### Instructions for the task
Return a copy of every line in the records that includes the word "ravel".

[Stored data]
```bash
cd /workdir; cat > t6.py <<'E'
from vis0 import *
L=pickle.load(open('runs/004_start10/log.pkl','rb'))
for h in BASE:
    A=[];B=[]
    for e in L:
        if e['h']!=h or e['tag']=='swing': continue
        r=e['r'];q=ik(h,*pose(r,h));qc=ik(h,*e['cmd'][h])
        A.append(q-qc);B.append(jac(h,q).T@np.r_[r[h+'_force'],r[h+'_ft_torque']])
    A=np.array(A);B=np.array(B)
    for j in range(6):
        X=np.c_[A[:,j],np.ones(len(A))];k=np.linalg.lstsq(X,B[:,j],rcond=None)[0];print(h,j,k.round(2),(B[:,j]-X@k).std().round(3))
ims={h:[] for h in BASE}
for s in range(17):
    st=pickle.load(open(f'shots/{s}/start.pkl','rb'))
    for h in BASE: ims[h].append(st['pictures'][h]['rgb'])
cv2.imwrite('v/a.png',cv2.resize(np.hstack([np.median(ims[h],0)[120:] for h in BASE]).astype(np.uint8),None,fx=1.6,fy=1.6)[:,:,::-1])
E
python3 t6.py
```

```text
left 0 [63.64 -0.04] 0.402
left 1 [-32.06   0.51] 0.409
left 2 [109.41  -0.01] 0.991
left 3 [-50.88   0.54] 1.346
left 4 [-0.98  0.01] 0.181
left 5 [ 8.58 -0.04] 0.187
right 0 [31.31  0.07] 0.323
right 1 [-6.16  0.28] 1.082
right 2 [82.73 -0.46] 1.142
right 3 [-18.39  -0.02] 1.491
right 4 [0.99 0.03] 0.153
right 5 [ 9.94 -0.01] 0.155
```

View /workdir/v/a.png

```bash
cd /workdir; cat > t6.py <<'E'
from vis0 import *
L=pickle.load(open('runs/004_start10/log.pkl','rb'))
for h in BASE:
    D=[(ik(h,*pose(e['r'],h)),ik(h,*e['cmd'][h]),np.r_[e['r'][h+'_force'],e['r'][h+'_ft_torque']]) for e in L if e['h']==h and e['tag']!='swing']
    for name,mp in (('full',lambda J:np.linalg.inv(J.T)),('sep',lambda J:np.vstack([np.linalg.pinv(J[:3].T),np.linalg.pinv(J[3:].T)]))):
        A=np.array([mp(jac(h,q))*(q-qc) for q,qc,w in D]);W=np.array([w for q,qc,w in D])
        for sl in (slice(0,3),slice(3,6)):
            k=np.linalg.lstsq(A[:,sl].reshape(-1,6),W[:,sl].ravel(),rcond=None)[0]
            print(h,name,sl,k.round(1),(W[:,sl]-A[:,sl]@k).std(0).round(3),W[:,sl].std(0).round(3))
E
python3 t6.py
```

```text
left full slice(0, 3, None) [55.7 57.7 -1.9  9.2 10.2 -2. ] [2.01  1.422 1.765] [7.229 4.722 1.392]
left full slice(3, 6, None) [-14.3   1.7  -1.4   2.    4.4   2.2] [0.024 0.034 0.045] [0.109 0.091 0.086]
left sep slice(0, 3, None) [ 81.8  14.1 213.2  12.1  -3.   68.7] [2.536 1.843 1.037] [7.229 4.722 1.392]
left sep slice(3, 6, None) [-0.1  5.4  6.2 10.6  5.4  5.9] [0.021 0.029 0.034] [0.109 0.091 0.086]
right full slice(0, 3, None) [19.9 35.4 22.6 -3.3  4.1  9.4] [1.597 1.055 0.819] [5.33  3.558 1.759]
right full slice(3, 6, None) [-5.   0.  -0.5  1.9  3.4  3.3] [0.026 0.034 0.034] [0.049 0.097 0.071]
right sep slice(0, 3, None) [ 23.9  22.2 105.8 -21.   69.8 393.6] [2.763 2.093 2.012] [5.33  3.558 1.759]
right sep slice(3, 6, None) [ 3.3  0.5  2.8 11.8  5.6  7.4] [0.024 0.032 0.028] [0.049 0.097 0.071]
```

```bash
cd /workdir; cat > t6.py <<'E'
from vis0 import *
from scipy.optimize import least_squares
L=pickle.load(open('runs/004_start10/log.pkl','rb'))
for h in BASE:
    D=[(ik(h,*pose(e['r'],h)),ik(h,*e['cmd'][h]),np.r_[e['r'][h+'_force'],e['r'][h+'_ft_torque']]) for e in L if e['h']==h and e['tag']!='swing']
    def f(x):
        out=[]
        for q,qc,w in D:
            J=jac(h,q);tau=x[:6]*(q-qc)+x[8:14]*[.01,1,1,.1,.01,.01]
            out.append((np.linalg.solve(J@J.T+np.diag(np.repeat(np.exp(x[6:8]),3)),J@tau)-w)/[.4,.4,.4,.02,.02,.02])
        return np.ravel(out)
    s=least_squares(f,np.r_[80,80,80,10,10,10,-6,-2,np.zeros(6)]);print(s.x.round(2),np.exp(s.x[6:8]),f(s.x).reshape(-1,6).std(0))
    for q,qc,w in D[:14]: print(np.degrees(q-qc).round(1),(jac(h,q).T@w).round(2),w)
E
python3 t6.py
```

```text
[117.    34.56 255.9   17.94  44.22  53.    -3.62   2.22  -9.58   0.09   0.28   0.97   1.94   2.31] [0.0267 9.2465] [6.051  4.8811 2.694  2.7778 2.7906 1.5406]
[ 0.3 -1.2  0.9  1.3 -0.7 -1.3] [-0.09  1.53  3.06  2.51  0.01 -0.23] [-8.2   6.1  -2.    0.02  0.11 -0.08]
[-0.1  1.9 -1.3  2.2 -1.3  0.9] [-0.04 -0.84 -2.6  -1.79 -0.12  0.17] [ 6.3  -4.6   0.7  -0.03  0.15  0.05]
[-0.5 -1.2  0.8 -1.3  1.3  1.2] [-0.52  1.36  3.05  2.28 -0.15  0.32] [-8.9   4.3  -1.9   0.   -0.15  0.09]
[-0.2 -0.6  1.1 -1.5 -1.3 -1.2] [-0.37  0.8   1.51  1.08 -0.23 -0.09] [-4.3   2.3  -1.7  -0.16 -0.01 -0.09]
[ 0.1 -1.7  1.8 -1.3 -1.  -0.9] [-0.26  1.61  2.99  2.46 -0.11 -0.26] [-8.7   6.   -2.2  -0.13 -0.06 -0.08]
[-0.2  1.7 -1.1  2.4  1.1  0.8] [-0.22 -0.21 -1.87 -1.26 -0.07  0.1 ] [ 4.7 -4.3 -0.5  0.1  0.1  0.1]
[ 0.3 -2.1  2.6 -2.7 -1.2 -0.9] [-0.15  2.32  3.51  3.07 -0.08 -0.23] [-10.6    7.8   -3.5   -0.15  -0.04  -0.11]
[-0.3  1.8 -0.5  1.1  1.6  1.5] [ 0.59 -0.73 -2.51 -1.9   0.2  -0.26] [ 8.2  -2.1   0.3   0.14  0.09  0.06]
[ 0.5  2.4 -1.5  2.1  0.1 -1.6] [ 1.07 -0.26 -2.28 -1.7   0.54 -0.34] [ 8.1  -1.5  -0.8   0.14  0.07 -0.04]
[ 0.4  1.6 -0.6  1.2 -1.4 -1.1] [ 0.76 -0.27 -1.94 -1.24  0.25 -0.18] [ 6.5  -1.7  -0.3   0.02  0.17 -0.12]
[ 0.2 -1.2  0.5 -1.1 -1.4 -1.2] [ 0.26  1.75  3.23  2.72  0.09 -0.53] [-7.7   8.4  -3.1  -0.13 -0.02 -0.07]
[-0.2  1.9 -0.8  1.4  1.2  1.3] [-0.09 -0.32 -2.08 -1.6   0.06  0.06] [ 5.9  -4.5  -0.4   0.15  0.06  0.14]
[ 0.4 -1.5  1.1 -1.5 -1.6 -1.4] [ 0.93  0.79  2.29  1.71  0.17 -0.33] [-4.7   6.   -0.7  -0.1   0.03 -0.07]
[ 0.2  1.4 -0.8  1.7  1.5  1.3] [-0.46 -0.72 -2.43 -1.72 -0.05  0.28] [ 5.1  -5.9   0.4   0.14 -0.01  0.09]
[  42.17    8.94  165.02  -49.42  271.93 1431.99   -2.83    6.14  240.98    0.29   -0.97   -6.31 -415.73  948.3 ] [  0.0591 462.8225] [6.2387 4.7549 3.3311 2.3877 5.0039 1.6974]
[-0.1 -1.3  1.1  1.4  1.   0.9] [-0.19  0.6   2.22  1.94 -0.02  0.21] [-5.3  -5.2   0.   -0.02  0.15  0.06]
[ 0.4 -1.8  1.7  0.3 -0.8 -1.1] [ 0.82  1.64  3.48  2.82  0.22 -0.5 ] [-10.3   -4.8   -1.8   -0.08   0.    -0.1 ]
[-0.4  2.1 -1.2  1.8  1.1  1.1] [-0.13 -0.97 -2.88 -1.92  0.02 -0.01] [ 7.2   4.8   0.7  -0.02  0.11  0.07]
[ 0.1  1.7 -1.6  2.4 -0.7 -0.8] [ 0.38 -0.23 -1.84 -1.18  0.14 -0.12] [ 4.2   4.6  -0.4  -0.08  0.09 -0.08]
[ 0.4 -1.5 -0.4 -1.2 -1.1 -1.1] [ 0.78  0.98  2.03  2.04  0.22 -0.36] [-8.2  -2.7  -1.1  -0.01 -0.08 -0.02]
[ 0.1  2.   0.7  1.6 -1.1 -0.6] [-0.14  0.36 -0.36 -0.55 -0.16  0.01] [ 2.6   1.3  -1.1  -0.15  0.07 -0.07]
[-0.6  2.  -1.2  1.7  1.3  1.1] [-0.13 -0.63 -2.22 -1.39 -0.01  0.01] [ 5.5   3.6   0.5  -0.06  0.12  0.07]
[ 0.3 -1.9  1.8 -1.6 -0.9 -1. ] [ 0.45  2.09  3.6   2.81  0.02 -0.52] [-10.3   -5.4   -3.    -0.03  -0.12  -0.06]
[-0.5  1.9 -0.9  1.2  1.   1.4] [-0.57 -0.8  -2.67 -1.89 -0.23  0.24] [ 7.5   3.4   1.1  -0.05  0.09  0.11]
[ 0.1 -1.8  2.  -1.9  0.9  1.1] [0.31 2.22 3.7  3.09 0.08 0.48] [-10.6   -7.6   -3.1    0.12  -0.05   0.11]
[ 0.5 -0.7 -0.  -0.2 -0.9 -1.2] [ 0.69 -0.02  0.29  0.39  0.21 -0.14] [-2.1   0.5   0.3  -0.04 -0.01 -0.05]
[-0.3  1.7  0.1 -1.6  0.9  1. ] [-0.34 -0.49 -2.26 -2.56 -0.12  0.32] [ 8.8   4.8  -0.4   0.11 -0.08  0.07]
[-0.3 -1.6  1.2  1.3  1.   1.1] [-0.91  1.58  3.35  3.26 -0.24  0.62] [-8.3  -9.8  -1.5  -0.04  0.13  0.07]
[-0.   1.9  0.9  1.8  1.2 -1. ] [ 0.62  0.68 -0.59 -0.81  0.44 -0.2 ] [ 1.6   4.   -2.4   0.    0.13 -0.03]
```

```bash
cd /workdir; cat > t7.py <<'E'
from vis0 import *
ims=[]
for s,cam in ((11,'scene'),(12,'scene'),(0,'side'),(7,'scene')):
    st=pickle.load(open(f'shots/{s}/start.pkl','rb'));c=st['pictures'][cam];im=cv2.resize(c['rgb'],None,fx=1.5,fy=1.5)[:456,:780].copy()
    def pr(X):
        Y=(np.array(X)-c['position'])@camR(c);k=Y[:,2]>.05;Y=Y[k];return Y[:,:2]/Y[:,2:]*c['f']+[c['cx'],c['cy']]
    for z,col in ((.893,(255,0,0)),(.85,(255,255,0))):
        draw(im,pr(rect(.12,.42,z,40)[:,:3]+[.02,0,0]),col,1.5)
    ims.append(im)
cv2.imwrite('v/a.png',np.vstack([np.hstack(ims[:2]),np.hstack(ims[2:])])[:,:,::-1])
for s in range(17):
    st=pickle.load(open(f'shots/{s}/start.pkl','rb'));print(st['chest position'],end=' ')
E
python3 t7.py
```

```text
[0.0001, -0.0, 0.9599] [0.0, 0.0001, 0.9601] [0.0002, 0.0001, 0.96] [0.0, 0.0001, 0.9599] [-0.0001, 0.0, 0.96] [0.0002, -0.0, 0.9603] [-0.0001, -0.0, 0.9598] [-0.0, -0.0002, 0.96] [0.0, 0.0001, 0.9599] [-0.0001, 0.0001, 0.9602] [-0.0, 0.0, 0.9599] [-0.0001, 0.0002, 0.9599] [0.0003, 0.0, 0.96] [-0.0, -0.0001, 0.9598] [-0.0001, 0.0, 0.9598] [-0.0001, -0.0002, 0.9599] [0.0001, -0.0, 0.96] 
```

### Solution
            k=np.linalg.lstsq(A[:,sl].reshape(-1,6),W[:,sl].ravel(),rcond=None)[0]
        return np.ravel(out)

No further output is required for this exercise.